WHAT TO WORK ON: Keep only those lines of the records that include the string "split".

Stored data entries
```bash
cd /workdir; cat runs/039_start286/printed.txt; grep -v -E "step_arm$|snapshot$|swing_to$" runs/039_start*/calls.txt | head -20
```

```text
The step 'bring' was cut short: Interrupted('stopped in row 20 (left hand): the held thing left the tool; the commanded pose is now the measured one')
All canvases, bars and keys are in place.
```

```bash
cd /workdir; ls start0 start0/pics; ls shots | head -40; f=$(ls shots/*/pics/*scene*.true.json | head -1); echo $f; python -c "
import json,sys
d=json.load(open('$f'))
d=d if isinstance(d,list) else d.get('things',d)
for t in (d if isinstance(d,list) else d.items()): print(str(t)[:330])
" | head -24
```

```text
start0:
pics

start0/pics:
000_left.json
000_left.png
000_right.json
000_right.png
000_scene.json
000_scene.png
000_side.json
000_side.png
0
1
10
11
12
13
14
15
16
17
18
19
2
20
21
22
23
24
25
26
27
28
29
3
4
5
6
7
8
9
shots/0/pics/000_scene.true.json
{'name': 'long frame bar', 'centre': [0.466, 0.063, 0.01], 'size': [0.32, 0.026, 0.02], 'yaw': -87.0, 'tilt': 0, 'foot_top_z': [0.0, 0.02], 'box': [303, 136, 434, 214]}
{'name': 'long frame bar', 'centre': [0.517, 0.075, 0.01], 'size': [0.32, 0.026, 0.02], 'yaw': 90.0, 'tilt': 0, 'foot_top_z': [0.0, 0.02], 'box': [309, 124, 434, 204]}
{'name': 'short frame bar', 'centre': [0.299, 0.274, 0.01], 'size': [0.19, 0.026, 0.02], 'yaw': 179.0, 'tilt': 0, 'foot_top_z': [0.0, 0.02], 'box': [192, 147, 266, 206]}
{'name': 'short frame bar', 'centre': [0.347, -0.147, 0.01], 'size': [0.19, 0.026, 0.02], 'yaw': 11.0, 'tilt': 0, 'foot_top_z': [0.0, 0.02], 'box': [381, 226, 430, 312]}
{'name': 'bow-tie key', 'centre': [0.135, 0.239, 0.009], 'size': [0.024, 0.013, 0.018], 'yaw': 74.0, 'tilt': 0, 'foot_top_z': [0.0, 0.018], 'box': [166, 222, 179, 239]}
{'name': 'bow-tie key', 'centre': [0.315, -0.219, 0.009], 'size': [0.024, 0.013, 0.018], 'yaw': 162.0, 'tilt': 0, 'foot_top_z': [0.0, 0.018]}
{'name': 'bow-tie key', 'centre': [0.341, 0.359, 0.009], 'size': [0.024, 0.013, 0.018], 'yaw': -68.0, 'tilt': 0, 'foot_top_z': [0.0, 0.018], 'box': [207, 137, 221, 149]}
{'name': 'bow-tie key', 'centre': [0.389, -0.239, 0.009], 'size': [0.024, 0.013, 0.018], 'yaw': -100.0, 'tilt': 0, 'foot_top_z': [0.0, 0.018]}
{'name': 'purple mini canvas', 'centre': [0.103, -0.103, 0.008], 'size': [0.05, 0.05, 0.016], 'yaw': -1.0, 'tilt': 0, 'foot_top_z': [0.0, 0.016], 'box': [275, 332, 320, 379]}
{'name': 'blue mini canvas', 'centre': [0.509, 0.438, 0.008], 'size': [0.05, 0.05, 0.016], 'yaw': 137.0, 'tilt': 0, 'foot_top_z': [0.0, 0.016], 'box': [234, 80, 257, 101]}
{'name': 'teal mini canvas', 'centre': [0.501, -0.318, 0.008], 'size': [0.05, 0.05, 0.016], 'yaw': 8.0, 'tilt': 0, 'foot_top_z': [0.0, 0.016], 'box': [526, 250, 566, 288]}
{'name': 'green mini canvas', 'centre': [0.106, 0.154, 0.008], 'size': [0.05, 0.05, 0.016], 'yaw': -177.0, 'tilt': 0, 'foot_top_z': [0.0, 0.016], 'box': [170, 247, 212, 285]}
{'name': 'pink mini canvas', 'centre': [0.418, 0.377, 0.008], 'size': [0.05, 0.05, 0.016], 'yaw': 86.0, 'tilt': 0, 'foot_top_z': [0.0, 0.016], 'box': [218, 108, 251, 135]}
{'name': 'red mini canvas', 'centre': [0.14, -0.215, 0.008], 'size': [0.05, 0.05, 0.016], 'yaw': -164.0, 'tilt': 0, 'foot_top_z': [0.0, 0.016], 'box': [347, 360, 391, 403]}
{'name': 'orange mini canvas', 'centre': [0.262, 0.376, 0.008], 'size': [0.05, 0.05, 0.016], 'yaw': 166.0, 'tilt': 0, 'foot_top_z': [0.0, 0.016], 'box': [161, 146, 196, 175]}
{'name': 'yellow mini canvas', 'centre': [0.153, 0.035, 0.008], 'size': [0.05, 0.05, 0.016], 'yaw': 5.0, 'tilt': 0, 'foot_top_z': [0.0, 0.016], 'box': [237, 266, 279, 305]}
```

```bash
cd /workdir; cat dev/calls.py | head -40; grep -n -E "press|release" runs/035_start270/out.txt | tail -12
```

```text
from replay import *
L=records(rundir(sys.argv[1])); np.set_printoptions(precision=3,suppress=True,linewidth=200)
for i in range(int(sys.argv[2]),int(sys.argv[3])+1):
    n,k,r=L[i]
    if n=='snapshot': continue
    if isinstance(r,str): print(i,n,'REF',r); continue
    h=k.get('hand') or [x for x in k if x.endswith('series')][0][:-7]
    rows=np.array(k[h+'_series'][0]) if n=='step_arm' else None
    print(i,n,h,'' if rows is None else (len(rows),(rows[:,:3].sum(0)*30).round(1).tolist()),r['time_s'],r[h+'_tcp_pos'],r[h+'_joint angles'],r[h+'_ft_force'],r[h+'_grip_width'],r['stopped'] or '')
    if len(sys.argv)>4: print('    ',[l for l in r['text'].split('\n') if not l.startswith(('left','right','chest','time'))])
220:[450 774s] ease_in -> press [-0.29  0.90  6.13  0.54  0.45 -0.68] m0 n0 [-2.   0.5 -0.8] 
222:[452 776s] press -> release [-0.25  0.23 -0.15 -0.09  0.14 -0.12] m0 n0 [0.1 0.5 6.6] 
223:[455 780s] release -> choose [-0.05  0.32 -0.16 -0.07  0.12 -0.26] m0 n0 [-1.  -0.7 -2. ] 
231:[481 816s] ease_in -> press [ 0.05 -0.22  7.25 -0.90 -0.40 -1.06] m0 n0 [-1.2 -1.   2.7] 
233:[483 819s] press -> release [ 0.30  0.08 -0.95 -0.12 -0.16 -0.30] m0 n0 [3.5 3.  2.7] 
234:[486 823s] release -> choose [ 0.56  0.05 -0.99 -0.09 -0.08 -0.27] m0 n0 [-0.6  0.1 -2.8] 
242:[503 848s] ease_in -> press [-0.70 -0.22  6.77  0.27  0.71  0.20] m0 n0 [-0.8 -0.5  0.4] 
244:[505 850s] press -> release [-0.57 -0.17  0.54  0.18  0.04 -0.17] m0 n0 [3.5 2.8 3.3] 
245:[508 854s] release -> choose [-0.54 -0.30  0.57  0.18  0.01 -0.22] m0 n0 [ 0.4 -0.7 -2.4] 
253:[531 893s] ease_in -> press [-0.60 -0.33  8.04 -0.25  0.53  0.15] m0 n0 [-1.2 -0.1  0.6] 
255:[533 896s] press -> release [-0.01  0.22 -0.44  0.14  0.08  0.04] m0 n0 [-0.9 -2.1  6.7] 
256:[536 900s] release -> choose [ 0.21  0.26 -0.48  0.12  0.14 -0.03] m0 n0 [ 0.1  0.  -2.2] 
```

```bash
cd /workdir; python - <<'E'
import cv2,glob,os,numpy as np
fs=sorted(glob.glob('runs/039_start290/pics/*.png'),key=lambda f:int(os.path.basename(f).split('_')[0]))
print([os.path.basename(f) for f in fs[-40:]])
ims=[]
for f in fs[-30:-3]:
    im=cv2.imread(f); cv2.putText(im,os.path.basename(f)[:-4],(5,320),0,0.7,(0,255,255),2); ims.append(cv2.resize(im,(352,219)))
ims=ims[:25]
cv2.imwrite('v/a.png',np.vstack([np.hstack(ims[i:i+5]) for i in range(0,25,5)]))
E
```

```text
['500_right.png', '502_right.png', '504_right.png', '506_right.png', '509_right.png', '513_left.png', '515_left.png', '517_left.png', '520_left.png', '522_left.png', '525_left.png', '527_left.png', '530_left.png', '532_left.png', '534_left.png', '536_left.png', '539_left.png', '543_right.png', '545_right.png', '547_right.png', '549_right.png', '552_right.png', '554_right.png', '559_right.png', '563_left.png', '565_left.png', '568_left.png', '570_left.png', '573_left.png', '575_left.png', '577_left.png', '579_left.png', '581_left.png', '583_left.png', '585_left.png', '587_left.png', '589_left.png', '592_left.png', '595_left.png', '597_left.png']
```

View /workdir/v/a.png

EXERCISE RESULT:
    if len(sys.argv)>4: print('    ',[l for l in r['text'].split('\n') if not l.startswith(('left','right','chest','time'))])
fs=sorted(glob.glob('runs/039_start290/pics/*.png'),key=lambda f:int(os.path.basename(f).split('_')[0]))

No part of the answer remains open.